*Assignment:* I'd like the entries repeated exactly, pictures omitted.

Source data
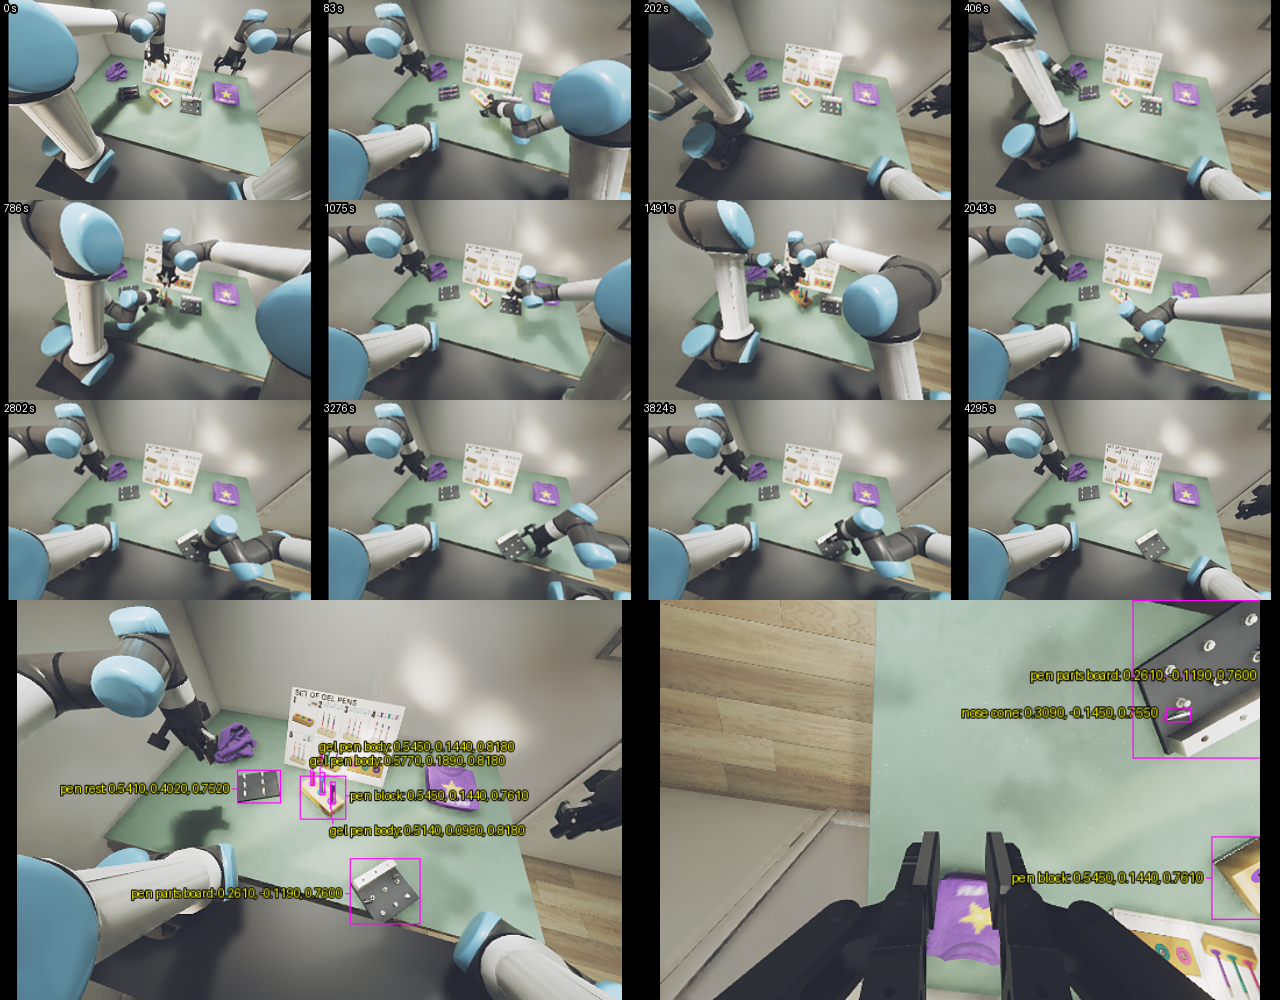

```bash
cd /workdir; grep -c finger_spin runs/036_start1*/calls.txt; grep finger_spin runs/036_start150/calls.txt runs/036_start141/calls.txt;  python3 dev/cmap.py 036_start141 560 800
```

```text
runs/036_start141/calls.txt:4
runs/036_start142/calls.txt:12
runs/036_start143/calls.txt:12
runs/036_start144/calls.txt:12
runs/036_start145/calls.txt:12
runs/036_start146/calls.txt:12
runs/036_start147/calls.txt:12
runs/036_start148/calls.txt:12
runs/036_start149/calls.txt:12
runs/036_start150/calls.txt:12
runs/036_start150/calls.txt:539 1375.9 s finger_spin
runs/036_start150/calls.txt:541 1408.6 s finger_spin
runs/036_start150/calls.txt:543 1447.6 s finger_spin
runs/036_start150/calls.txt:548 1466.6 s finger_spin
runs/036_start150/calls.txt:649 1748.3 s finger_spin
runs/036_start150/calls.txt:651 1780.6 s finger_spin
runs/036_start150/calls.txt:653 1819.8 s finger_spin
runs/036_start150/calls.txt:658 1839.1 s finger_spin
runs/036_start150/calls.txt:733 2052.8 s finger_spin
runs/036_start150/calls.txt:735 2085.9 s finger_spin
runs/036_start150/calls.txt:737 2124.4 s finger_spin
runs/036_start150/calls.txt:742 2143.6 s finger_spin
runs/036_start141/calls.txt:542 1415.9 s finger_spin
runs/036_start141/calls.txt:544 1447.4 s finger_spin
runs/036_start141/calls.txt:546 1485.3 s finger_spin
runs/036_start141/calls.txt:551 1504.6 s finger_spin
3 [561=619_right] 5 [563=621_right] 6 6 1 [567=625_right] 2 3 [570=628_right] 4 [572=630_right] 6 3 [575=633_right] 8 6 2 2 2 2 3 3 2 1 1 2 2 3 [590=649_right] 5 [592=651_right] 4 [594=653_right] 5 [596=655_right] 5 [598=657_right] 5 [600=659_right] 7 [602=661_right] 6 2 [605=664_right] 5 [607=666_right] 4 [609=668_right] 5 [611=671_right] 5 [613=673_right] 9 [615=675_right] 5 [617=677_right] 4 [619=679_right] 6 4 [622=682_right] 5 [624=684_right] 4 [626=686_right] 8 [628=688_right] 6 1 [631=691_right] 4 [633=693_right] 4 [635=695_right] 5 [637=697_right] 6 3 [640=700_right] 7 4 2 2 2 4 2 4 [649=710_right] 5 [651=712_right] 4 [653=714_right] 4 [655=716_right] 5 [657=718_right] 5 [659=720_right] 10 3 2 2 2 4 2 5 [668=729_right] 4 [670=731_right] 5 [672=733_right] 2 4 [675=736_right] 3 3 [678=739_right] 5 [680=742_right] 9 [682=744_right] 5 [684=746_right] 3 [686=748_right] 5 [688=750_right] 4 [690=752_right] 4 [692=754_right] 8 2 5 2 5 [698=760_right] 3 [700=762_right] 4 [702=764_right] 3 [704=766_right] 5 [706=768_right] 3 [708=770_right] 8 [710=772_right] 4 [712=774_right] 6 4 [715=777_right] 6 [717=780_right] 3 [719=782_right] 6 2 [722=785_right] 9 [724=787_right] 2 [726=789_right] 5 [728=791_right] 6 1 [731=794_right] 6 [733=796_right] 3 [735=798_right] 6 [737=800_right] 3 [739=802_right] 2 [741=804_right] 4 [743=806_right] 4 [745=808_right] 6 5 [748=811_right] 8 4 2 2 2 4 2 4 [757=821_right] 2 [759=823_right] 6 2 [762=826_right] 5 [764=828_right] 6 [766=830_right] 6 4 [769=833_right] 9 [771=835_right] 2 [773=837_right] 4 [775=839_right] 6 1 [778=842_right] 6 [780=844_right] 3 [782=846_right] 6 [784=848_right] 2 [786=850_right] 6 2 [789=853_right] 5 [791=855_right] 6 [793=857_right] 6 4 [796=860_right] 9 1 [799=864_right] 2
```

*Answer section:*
```bash
cd /workdir; grep -c finger_spin runs/036_start1*/calls.txt; grep finger_spin runs/036_start150/calls.txt runs/036_start141/calls.txt;  python3 dev/cmap.py 036_start141 560 800
```

```text
runs/036_start141/calls.txt:4
runs/036_start142/calls.txt:12
runs/036_start143/calls.txt:12
runs/036_start144/calls.txt:12
runs/036_start145/calls.txt:12
runs/036_start146/calls.txt:12
runs/036_start147/calls.txt:12
runs/036_start148/calls.txt:12
runs/036_start149/calls.txt:12
runs/036_start150/calls.txt:12
runs/036_start150/calls.txt:539 1375.9 s finger_spin
runs/036_start150/calls.txt:541 1408.6 s finger_spin
runs/036_start150/calls.txt:543 1447.6 s finger_spin
runs/036_start150/calls.txt:548 1466.6 s finger_spin
runs/036_start150/calls.txt:649 1748.3 s finger_spin
runs/036_start150/calls.txt:651 1780.6 s finger_spin
runs/036_start150/calls.txt:653 1819.8 s finger_spin
runs/036_start150/calls.txt:658 1839.1 s finger_spin
runs/036_start150/calls.txt:733 2052.8 s finger_spin
runs/036_start150/calls.txt:735 2085.9 s finger_spin
runs/036_start150/calls.txt:737 2124.4 s finger_spin
runs/036_start150/calls.txt:742 2143.6 s finger_spin
runs/036_start141/calls.txt:542 1415.9 s finger_spin
runs/036_start141/calls.txt:544 1447.4 s finger_spin
runs/036_start141/calls.txt:546 1485.3 s finger_spin
runs/036_start141/calls.txt:551 1504.6 s finger_spin
3 [561=619_right] 5 [563=621_right] 6 6 1 [567=625_right] 2 3 [570=628_right] 4 [572=630_right] 6 3 [575=633_right] 8 6 2 2 2 2 3 3 2 1 1 2 2 3 [590=649_right] 5 [592=651_right] 4 [594=653_right] 5 [596=655_right] 5 [598=657_right] 5 [600=659_right] 7 [602=661_right] 6 2 [605=664_right] 5 [607=666_right] 4 [609=668_right] 5 [611=671_right] 5 [613=673_right] 9 [615=675_right] 5 [617=677_right] 4 [619=679_right] 6 4 [622=682_right] 5 [624=684_right] 4 [626=686_right] 8 [628=688_right] 6 1 [631=691_right] 4 [633=693_right] 4 [635=695_right] 5 [637=697_right] 6 3 [640=700_right] 7 4 2 2 2 4 2 4 [649=710_right] 5 [651=712_right] 4 [653=714_right] 4 [655=716_right] 5 [657=718_right] 5 [659=720_right] 10 3 2 2 2 4 2 5 [668=729_right] 4 [670=731_right] 5 [672=733_right] 2 4 [675=736_right] 3 3 [678=739_right] 5 [680=742_right] 9 [682=744_right] 5 [684=746_right] 3 [686=748_right] 5 [688=750_right] 4 [690=752_right] 4 [692=754_right] 8 2 5 2 5 [698=760_right] 3 [700=762_right] 4 [702=764_right] 3 [704=766_right] 5 [706=768_right] 3 [708=770_right] 8 [710=772_right] 4 [712=774_right] 6 4 [715=777_right] 6 [717=780_right] 3 [719=782_right] 6 2 [722=785_right] 9 [724=787_right] 2 [726=789_right] 5 [728=791_right] 6 1 [731=794_right] 6 [733=796_right] 3 [735=798_right] 6 [737=800_right] 3 [739=802_right] 2 [741=804_right] 4 [743=806_right] 4 [745=808_right] 6 5 [748=811_right] 8 4 2 2 2 4 2 4 [757=821_right] 2 [759=823_right] 6 2 [762=826_right] 5 [764=828_right] 6 [766=830_right] 6 4 [769=833_right] 9 [771=835_right] 2 [773=837_right] 4 [775=839_right] 6 1 [778=842_right] 6 [780=844_right] 3 [782=846_right] 6 [784=848_right] 2 [786=850_right] 6 2 [789=853_right] 5 [791=855_right] 6 [793=857_right] 6 4 [796=860_right] 9 1 [799=864_right] 2
```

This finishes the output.